EBORACUM Baroque will return to the online platform on January 23 with Fairest Isle: Music from the 17th and 18th century England.
The 7pm streamed concert was recorded in October at King’s Ely, a school in Cambridgeshire, when the York ensemble was able to film with no Coronavirus lockdown in place.
Performing that autumn day were Elen Lloyd Roberts, soprano; Miriam Monaghan, recorder; Chris Parsons, trumpet; Miri Nohl, cello, and Laurence Lyndon Jones, harpsichord.
Founder Chris Parsons says: “We’re determined to keep going and provide support to young freelance musicians in these challenging times. We’re also very keen to continue to offer exciting new digital content for our audiences who we wish we could perform to in person.”
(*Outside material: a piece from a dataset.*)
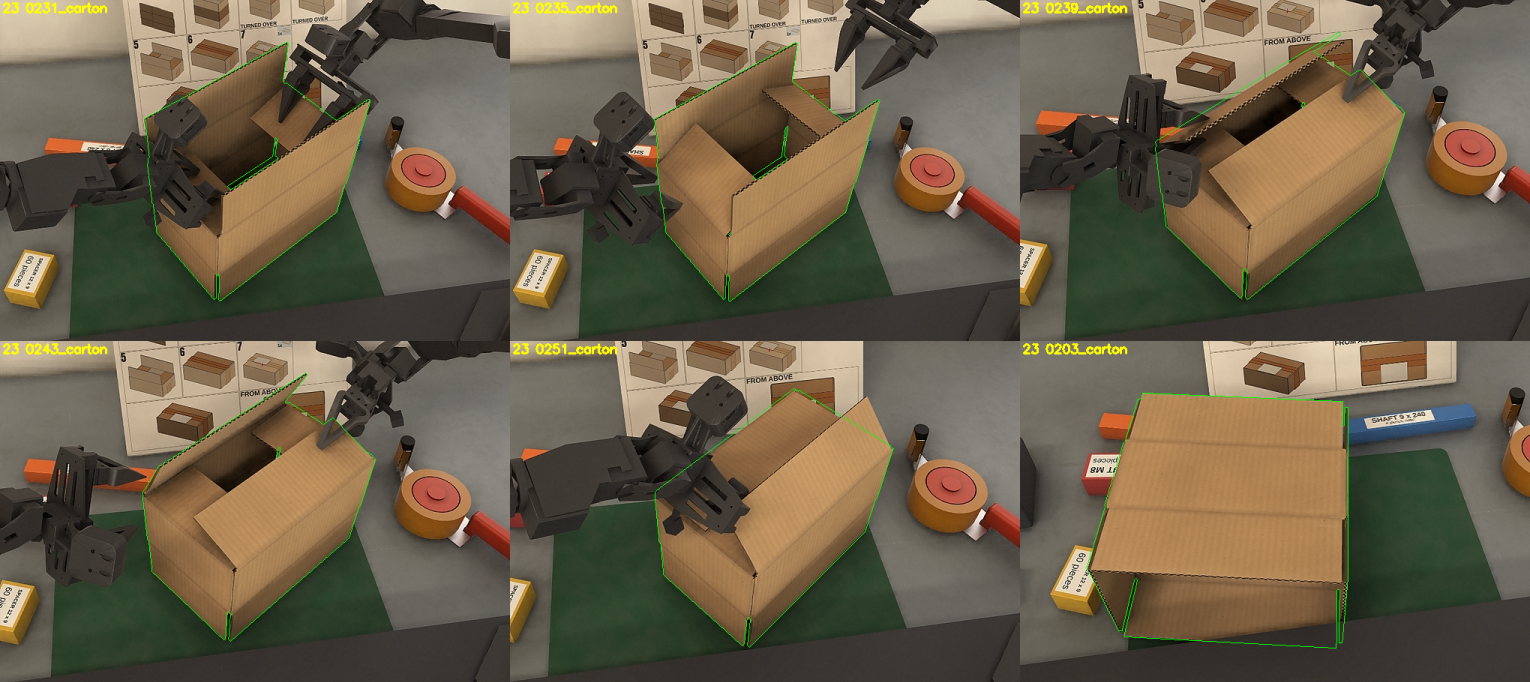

Looking forward to the January 23 stream, Chris says: “We’ll take the online audience back to 17th and 18th century England, featuring some of the great composers of the day, particularly Henry Purcell, who was held in such high regard at the time.
“The programme includes some of Purcell’s big hits from the London stage, productions that had never been seen in England until now – it must have been pretty amazing!
“Purcell’s stage works of the 1690s were huge spectacles with elaborate Italian stagecraft, and we’ve picked music from The Fairy Queen, an adaptation of Shakespeare’s A Midsummer Night’s Dream and the patriotic King Arthur.”
What else? “Music and musicians from Europe flooded London at this time and Italianate music was very much in vogue,” says Chris. “So we’ll feature a virtuosic recorder concerto by Sammartini, who made his name in 18th century London, and a Vivaldi sonata, alongside British composers, including John Blow and an overture featuring the trumpet by William Croft.”
Summing up that period of music-making, Chris says: “One of Ely’s famous sons, Oliver Cromwell, played a major part in shutting the theatres and not allowing concerts earlier on in the 17th century, so it was an amazing melting pot of music-making in London when Charles II returned to the throne, and for composers like Purcell an amazing place and time to be writing such brilliant music.”’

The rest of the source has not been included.